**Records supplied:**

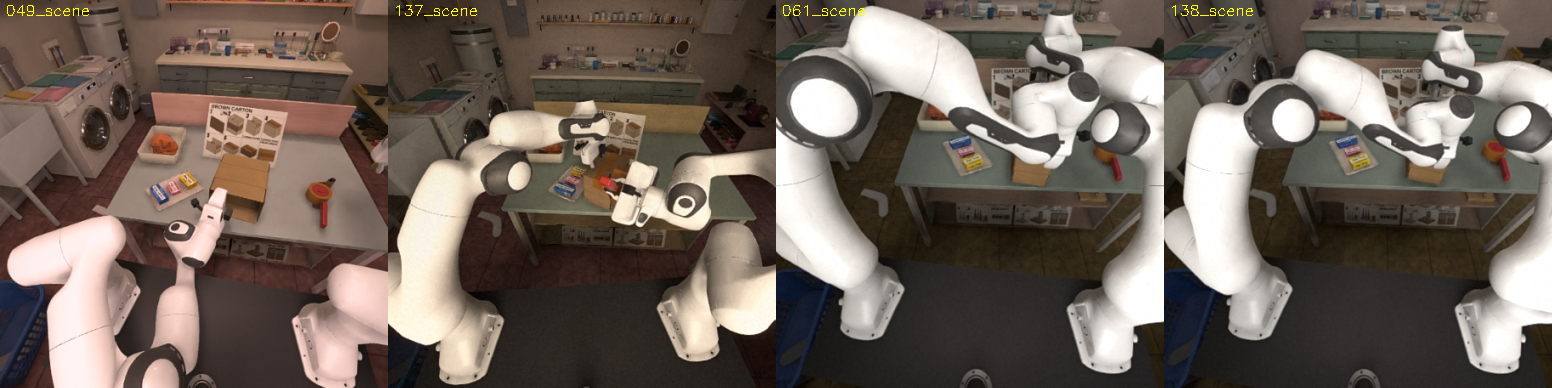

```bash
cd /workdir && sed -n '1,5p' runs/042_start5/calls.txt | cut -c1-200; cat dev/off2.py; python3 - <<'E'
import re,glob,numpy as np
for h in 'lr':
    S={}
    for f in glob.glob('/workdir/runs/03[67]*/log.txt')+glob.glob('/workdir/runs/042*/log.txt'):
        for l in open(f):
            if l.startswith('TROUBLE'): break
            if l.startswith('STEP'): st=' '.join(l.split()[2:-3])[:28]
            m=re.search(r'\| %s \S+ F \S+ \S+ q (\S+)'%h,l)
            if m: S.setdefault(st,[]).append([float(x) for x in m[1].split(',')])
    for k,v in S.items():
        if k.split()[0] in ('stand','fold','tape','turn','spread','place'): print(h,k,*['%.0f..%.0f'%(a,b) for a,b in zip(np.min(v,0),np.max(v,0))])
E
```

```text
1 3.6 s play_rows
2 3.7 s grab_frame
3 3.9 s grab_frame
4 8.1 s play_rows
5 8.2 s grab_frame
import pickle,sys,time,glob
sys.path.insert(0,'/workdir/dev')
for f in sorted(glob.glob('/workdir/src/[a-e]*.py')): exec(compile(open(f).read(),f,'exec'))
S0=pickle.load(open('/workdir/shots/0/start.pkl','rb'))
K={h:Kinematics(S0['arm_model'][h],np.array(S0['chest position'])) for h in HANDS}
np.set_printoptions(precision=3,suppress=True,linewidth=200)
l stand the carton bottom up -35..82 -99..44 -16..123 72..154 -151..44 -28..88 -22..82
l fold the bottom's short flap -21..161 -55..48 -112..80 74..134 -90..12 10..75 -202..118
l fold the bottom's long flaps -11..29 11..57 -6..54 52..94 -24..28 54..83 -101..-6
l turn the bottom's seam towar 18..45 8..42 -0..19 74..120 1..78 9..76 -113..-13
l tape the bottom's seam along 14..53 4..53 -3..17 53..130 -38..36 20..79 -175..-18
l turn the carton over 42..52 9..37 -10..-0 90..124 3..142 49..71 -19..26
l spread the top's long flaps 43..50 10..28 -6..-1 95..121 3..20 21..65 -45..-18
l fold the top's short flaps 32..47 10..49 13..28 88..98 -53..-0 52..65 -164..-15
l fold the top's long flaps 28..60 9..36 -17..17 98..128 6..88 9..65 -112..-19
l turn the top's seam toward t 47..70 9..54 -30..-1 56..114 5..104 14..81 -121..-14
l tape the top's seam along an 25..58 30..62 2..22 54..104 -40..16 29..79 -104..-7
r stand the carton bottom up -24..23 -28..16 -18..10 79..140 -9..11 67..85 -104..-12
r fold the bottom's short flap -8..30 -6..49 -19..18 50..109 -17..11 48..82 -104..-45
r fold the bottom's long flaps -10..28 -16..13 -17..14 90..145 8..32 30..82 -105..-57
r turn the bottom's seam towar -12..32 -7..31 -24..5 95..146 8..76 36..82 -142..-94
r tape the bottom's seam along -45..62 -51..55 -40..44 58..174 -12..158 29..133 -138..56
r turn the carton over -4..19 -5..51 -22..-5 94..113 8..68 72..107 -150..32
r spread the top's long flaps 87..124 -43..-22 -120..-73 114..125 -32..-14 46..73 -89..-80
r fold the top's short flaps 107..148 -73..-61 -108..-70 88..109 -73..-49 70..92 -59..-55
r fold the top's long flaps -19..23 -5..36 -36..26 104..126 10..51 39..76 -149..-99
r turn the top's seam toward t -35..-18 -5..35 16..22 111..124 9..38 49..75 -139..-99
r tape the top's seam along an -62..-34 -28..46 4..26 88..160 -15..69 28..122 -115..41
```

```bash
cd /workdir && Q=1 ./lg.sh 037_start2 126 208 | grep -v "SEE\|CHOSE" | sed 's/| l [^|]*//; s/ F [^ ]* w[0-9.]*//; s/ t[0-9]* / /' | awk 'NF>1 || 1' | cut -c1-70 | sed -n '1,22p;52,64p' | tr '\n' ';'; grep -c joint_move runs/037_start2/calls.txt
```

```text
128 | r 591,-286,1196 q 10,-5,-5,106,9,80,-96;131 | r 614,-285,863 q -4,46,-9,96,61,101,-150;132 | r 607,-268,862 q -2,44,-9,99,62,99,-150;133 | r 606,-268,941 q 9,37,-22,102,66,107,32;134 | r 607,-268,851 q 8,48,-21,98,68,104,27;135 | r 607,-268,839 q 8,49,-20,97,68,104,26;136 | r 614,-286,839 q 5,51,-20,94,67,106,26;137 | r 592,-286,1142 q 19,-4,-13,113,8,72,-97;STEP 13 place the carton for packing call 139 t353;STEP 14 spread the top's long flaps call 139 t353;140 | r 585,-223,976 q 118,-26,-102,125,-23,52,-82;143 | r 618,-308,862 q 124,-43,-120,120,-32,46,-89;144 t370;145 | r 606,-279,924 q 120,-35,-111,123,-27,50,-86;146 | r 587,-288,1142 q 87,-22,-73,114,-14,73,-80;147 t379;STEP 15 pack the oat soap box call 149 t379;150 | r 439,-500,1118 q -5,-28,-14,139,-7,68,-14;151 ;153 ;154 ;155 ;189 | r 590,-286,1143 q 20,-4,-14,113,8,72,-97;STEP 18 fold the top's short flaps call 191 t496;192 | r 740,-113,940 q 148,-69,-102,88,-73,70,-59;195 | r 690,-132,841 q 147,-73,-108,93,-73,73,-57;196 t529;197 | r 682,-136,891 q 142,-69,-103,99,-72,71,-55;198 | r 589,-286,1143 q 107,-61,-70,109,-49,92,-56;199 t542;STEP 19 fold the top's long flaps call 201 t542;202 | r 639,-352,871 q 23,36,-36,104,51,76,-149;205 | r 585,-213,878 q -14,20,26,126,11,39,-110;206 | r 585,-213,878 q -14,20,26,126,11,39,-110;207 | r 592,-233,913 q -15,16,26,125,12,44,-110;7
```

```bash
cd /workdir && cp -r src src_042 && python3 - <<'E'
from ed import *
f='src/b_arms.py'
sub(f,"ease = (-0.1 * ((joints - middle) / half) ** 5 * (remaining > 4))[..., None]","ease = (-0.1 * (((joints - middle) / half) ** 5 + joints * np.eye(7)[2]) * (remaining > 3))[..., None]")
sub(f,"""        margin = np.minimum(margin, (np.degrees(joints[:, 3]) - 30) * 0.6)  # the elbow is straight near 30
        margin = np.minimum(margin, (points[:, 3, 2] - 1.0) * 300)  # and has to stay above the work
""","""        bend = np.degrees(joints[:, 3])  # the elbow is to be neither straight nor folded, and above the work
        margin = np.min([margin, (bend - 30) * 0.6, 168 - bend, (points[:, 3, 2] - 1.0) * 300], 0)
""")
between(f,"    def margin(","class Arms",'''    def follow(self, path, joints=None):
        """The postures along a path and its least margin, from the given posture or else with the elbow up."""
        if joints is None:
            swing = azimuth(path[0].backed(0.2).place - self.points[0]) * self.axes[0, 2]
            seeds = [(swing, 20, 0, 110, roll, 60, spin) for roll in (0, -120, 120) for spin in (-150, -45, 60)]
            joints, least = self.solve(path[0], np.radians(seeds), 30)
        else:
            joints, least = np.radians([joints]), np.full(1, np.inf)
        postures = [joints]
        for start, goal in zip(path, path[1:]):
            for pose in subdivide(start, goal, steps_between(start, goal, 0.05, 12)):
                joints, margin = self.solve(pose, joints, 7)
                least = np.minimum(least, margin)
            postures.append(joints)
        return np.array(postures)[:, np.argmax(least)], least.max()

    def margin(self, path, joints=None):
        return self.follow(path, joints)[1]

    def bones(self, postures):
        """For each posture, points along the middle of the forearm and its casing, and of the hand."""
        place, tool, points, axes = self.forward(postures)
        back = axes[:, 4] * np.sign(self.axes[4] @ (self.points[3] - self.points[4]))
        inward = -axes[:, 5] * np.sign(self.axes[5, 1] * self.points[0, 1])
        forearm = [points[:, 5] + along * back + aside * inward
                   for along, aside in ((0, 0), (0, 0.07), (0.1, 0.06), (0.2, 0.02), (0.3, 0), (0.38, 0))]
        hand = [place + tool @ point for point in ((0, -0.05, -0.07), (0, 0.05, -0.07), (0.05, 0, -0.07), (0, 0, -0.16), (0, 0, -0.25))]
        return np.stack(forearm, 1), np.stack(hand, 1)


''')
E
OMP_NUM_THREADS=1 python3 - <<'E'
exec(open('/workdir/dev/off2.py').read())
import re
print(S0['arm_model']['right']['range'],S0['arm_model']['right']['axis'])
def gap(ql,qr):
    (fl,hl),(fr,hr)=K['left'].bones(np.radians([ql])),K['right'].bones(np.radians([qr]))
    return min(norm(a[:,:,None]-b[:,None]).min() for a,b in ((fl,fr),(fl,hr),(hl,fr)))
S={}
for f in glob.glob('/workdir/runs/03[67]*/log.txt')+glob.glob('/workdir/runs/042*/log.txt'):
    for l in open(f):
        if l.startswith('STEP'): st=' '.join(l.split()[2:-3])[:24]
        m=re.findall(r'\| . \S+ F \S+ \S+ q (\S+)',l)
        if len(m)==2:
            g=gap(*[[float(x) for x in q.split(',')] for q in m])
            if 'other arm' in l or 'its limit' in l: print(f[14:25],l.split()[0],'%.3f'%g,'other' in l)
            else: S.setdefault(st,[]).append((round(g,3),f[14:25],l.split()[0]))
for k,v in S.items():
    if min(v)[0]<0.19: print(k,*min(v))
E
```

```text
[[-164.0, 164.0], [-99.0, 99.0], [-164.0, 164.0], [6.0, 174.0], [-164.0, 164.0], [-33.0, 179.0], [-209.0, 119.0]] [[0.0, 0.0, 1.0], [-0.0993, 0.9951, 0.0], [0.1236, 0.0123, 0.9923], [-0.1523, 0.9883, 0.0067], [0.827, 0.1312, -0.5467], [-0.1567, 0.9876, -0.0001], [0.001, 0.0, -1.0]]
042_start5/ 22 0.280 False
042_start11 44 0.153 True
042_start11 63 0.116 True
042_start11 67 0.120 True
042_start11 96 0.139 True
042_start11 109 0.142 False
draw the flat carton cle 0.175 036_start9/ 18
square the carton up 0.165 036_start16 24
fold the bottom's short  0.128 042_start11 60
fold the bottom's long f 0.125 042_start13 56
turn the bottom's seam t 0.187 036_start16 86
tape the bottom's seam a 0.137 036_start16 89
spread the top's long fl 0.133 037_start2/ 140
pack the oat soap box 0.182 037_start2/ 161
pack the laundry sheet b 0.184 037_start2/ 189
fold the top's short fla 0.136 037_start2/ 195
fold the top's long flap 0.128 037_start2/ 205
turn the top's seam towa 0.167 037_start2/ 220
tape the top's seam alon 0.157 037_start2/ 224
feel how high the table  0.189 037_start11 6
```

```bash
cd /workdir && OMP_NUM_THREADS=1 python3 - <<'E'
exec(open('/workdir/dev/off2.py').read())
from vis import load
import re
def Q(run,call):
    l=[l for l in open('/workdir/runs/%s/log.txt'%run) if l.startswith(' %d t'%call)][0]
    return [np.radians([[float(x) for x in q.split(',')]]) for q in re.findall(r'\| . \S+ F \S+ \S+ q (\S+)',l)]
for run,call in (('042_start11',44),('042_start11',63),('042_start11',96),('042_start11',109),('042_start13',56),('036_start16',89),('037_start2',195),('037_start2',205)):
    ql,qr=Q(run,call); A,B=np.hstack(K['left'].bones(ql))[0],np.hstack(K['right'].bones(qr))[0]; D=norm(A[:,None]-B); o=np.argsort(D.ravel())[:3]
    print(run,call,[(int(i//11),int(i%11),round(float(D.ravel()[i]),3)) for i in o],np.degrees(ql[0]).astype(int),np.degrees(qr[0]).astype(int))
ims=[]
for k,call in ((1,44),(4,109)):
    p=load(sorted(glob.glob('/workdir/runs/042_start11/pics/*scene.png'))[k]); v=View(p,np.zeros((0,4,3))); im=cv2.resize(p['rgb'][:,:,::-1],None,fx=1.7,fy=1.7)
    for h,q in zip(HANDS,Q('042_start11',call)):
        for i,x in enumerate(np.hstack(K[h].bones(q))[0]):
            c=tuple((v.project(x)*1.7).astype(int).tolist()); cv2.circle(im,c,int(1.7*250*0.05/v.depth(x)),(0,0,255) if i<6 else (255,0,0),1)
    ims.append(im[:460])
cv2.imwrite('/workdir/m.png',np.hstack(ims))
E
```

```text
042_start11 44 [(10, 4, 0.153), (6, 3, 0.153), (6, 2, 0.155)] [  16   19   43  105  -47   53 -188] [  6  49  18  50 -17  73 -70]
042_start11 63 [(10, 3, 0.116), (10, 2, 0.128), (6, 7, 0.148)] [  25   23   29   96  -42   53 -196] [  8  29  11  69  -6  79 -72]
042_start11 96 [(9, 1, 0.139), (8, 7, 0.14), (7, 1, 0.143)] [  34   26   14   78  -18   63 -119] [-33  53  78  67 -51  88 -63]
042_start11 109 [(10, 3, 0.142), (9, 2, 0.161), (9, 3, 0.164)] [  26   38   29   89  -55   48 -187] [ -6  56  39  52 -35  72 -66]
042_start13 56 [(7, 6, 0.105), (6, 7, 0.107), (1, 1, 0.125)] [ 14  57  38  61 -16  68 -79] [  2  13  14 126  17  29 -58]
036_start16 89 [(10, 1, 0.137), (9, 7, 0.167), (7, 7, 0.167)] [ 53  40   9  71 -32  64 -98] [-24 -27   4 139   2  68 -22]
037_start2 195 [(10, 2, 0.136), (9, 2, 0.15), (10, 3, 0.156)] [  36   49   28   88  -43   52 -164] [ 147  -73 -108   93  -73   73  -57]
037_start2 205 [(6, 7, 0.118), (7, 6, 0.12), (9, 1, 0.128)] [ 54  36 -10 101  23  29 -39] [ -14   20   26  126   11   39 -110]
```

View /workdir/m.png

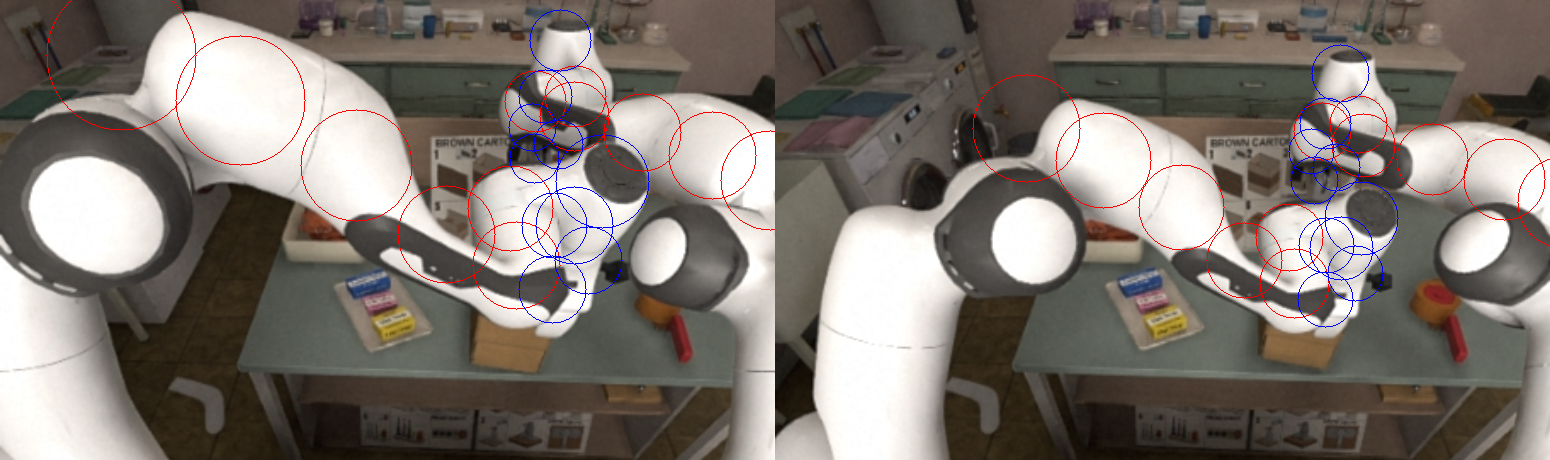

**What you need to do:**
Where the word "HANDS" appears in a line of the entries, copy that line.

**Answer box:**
K={h:Kinematics(S0['arm_model'][h],np.array(S0['chest position'])) for h in HANDS}
    for h,q in zip(HANDS,Q('042_start11',call)):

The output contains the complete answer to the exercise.